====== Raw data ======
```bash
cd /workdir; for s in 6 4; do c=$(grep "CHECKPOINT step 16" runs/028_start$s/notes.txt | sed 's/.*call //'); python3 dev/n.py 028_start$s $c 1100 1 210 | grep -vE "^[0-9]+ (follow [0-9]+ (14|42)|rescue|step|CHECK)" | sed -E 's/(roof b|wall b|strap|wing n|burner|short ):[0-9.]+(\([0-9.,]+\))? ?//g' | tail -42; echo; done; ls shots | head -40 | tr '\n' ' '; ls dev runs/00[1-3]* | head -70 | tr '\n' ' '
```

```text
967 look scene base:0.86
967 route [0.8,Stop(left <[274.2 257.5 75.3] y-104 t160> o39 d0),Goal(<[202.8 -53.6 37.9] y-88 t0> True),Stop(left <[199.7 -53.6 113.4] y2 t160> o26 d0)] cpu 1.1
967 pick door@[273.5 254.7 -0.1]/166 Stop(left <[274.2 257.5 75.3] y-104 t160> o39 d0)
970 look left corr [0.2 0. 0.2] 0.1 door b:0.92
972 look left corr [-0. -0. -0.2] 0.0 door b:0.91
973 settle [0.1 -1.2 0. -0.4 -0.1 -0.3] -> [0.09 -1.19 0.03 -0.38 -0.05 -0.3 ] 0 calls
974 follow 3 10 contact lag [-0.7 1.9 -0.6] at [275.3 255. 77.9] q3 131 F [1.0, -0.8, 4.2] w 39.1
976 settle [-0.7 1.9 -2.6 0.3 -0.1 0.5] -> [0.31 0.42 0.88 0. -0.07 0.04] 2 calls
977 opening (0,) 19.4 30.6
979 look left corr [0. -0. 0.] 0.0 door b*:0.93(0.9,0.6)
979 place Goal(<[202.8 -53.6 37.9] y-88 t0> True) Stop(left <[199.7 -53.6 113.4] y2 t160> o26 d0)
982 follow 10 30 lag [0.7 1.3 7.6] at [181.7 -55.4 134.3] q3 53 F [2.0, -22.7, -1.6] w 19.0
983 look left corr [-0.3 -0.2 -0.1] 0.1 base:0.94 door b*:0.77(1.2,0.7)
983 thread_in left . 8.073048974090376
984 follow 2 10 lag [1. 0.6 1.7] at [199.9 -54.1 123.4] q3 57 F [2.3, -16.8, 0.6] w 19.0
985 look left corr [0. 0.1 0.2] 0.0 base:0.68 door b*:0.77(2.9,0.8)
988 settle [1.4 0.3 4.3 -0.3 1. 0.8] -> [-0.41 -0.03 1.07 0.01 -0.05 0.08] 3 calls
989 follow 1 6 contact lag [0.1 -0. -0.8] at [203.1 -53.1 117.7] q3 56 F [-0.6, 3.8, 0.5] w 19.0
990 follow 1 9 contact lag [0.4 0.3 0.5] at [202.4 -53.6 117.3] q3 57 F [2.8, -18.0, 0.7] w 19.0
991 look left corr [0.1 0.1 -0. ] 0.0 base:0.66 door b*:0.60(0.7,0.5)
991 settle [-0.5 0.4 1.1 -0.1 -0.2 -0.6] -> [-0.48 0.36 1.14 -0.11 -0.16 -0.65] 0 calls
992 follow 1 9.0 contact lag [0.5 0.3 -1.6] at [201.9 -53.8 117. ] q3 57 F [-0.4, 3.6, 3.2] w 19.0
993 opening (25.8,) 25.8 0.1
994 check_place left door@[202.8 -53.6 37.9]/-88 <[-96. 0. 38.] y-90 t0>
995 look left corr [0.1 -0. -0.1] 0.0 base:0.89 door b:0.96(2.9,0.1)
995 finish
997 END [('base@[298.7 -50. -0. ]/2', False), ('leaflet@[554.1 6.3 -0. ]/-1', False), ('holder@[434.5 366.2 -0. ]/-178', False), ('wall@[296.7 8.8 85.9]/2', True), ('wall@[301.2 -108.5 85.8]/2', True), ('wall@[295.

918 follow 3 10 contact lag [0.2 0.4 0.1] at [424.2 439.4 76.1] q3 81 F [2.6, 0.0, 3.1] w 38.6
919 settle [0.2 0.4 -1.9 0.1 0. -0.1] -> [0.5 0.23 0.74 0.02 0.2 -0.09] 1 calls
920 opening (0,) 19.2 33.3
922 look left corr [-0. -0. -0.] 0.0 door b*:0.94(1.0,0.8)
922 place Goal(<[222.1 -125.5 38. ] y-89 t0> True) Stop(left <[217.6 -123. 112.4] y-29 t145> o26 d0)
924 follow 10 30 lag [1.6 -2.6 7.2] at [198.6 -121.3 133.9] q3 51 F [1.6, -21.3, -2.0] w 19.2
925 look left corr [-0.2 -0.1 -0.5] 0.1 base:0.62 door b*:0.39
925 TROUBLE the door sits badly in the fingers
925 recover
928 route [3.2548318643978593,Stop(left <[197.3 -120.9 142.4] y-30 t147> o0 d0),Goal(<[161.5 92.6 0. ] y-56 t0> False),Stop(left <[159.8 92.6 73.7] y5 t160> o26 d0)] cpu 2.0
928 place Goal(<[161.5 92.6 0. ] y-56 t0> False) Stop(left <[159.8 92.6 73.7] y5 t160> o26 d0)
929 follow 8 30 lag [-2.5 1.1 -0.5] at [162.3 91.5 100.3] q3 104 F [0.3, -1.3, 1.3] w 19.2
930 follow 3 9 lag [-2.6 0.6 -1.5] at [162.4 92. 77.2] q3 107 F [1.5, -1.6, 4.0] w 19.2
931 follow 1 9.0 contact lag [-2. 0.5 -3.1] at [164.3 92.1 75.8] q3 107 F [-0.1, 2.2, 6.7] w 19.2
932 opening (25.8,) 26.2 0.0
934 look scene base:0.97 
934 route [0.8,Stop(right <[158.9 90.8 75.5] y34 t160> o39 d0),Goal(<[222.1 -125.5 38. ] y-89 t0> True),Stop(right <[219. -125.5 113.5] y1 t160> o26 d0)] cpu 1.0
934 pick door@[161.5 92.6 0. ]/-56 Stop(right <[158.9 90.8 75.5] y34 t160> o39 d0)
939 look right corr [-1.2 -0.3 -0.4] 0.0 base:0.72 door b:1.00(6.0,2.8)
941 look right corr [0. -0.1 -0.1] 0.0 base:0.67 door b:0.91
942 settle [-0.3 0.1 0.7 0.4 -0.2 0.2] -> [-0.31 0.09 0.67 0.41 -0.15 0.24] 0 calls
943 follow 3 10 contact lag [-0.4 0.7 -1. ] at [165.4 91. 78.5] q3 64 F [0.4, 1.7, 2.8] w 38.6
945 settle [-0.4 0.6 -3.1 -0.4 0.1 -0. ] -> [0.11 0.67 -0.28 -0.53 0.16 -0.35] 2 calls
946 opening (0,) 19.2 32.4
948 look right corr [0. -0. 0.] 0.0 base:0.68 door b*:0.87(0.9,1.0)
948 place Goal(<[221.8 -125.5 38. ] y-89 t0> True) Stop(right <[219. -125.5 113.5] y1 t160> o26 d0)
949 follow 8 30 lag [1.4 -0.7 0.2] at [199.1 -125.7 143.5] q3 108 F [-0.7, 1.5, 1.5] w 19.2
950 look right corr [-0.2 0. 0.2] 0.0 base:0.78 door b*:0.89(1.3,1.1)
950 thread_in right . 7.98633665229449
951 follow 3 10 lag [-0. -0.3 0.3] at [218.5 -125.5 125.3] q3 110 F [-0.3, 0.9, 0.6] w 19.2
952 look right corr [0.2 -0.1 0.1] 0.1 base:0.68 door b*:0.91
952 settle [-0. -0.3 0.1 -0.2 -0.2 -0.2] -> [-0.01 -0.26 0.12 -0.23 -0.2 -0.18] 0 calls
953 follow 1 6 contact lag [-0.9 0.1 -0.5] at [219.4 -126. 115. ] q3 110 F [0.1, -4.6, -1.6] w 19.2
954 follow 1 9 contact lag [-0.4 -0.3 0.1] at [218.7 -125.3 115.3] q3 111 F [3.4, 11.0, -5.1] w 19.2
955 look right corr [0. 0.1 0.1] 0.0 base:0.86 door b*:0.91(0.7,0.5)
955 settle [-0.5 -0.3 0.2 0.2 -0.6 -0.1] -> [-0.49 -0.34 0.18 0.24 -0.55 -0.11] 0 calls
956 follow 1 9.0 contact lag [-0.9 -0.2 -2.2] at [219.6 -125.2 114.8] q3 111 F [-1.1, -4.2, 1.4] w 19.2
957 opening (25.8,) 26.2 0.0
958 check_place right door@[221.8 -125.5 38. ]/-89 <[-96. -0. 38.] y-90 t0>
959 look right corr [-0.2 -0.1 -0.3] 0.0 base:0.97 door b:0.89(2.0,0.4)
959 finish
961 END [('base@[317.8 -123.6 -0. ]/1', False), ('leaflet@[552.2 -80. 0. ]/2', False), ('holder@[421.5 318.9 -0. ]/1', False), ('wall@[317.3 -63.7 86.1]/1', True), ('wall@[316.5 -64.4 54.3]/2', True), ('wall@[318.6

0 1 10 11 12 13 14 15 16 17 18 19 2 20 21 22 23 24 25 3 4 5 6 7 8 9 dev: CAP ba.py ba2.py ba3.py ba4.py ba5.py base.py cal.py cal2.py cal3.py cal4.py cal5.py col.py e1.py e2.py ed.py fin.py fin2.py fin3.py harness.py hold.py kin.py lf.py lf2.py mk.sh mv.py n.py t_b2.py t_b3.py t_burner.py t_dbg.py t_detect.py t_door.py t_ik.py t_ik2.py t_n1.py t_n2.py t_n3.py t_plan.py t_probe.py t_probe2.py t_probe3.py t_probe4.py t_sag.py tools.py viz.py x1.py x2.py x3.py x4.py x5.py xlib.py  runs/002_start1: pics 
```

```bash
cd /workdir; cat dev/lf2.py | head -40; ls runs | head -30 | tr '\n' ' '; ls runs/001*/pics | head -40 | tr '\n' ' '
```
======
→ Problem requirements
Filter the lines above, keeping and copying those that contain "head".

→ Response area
cd /workdir; for s in 6 4; do c=$(grep "CHECKPOINT step 16" runs/028_start$s/notes.txt | sed 's/.*call //'); python3 dev/n.py 028_start$s $c 1100 1 210 | grep -vE "^[0-9]+ (follow [0-9]+ (14|42)|rescue|step|CHECK)" | sed -E 's/(roof b|wall b|strap|wing n|burner|short ):[0-9.]+(\([0-9.,]+\))? ?//g' | tail -42; echo; done; ls shots | head -40 | tr '\n' ' '; ls dev runs/00[1-3]* | head -70 | tr '\n' ' '
cd /workdir; cat dev/lf2.py | head -40; ls runs | head -30 | tr '\n' ' '; ls runs/001*/pics | head -40 | tr '\n' ' '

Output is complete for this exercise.